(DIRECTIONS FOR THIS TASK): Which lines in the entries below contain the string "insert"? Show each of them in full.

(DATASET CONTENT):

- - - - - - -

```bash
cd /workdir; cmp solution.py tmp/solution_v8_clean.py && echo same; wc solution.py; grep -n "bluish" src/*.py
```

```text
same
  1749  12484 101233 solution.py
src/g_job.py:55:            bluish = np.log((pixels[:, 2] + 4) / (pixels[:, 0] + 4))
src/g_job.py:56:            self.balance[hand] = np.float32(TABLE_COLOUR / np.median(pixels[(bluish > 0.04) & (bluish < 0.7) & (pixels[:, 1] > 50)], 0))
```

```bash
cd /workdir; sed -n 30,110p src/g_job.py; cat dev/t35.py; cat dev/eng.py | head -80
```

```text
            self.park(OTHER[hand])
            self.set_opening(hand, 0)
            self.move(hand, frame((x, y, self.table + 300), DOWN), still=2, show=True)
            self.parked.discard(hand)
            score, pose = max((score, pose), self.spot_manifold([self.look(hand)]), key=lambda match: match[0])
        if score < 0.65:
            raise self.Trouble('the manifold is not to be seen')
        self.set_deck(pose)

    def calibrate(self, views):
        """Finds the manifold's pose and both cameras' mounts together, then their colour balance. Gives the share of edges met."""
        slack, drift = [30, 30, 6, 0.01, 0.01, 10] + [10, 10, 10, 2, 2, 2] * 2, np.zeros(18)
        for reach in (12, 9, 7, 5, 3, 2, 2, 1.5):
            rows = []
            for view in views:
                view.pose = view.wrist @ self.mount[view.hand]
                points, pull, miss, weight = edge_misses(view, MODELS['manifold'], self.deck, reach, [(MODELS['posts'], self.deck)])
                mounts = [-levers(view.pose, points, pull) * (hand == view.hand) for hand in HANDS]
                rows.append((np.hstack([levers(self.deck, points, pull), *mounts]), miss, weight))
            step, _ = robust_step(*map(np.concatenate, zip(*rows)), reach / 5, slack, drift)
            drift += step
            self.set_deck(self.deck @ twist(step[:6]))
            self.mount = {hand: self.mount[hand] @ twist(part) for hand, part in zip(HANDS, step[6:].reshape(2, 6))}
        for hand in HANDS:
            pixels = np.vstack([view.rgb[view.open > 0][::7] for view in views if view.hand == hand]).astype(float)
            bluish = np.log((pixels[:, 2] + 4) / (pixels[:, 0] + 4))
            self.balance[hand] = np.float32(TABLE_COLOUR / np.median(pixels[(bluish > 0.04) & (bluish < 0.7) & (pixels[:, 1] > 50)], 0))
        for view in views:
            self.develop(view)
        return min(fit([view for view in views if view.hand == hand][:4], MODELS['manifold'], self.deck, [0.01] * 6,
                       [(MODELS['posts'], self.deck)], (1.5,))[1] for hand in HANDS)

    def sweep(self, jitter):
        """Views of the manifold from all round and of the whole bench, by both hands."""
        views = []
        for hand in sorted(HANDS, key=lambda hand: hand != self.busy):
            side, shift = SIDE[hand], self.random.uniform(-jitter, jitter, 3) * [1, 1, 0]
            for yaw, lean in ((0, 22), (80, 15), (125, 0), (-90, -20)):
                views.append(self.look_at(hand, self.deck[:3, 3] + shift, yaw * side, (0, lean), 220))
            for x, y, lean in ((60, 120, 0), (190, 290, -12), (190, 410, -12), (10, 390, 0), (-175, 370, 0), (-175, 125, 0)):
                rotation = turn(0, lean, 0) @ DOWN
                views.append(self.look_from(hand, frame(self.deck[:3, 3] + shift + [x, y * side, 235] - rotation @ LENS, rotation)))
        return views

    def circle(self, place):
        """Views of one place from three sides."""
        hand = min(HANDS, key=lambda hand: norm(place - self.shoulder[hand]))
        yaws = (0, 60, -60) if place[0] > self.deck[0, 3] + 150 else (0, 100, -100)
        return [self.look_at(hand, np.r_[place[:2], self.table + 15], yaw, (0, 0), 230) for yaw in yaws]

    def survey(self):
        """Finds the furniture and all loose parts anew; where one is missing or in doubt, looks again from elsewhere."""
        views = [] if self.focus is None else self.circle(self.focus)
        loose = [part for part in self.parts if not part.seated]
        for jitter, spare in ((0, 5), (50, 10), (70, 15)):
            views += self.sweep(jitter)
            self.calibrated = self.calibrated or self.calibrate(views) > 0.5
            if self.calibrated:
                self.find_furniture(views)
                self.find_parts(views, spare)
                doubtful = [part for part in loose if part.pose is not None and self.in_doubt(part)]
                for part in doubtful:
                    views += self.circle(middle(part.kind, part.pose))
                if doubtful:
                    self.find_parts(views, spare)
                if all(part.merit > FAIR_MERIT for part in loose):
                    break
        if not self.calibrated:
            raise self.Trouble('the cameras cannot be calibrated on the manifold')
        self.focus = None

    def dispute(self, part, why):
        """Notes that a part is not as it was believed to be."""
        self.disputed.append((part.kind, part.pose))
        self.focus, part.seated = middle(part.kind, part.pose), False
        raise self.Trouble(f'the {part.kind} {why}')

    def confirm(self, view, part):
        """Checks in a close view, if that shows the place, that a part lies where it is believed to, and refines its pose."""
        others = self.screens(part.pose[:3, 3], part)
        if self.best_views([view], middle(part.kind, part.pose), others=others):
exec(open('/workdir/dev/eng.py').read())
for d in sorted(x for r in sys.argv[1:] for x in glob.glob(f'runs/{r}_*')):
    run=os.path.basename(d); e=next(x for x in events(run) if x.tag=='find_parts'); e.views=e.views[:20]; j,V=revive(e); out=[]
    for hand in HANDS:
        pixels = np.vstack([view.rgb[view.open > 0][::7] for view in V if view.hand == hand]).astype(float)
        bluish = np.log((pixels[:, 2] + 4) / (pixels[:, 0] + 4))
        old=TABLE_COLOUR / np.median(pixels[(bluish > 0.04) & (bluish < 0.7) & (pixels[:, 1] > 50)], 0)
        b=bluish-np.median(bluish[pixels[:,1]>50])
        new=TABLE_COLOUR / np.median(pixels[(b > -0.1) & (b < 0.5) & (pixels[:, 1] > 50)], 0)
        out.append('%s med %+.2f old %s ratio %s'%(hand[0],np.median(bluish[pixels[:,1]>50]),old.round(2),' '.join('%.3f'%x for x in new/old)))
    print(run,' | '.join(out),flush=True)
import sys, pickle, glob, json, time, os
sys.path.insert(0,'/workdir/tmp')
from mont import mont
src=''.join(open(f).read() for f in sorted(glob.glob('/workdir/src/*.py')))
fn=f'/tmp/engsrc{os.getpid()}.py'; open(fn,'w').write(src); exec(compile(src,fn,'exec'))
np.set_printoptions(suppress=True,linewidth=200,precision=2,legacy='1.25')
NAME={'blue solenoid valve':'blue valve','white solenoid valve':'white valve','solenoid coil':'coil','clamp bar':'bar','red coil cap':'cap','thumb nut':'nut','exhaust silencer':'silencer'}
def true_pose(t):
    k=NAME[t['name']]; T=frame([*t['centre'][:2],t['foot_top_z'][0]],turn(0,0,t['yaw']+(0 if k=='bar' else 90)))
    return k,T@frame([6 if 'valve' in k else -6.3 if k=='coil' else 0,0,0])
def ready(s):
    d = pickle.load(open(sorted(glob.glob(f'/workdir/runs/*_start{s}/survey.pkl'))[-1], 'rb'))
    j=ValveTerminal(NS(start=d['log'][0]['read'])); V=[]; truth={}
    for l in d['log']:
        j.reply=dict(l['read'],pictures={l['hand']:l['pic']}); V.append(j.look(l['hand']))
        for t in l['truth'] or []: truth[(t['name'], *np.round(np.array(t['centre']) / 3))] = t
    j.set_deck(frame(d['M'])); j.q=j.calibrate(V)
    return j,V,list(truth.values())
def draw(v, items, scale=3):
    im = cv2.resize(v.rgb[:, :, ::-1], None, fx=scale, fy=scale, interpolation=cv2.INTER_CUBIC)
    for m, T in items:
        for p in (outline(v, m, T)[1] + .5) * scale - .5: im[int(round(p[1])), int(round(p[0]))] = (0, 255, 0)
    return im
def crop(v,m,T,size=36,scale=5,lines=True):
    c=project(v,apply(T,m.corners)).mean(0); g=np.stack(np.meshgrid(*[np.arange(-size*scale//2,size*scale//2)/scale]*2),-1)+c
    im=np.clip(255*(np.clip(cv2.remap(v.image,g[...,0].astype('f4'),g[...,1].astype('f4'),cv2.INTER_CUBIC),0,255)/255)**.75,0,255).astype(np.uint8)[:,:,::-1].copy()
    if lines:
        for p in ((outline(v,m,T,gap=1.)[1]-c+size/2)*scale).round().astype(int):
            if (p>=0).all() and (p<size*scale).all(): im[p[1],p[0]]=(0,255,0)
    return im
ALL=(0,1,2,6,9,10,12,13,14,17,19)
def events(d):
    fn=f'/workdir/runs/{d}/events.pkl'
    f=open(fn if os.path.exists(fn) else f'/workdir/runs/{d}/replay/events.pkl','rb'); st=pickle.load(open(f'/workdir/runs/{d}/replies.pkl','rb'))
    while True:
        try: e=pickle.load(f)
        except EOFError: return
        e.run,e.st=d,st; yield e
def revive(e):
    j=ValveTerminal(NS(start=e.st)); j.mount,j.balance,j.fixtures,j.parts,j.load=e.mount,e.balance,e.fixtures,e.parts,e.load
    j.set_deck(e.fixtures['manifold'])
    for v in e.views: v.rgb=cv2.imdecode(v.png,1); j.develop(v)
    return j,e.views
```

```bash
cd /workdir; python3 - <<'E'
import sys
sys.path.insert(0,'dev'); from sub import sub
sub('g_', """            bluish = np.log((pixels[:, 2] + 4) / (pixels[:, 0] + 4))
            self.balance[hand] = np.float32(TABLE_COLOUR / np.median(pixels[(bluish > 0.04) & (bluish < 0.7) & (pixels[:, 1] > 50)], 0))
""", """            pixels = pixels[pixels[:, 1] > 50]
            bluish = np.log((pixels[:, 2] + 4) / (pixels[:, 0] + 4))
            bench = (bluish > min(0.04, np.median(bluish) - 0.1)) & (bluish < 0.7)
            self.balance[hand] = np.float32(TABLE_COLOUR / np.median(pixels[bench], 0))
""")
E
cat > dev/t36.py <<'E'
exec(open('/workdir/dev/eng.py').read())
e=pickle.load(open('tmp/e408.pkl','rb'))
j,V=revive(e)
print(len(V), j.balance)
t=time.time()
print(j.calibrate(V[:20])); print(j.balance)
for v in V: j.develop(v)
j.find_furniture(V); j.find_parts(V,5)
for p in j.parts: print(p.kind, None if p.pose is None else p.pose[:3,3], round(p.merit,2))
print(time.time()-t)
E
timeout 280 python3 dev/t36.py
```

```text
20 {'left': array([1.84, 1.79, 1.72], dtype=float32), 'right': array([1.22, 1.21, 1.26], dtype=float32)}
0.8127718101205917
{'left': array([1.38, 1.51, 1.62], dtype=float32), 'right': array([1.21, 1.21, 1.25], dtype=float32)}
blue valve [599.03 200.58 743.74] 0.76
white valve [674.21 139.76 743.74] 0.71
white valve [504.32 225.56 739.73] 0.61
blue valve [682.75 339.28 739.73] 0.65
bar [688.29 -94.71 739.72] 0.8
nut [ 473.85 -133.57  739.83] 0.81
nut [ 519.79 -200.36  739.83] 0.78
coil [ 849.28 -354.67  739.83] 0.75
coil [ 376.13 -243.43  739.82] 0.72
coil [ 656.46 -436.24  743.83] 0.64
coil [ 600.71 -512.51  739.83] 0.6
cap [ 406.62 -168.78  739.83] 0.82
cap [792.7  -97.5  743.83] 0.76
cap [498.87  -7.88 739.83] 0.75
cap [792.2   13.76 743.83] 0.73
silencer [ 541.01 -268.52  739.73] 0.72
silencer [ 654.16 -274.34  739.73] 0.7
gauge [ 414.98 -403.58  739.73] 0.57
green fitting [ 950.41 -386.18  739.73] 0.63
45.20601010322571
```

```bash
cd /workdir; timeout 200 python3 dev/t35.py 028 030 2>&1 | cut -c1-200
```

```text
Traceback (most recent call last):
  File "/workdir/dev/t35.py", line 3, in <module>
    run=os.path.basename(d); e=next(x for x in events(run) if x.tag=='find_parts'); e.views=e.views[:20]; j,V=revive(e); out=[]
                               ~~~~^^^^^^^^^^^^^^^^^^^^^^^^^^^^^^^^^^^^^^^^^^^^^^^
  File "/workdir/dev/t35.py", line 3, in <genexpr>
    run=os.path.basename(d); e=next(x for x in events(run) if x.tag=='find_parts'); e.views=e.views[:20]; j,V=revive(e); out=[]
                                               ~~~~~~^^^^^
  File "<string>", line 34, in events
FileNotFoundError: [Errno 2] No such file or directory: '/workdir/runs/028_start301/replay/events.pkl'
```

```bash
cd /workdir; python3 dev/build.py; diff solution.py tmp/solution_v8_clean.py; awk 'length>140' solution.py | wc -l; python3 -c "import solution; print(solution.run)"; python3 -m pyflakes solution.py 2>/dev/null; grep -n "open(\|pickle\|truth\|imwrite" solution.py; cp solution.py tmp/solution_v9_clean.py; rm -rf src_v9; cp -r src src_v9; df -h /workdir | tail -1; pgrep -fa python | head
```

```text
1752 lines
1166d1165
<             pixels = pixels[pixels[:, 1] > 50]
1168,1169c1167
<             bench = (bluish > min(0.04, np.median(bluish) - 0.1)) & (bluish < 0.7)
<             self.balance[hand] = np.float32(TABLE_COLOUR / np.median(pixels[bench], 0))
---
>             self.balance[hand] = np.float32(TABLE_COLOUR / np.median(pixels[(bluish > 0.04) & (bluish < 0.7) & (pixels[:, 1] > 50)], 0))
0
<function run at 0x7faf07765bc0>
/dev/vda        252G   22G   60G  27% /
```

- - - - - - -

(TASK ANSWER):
sys.path.insert(0,'/workdir/tmp')
sys.path.insert(0,'dev'); from sub import sub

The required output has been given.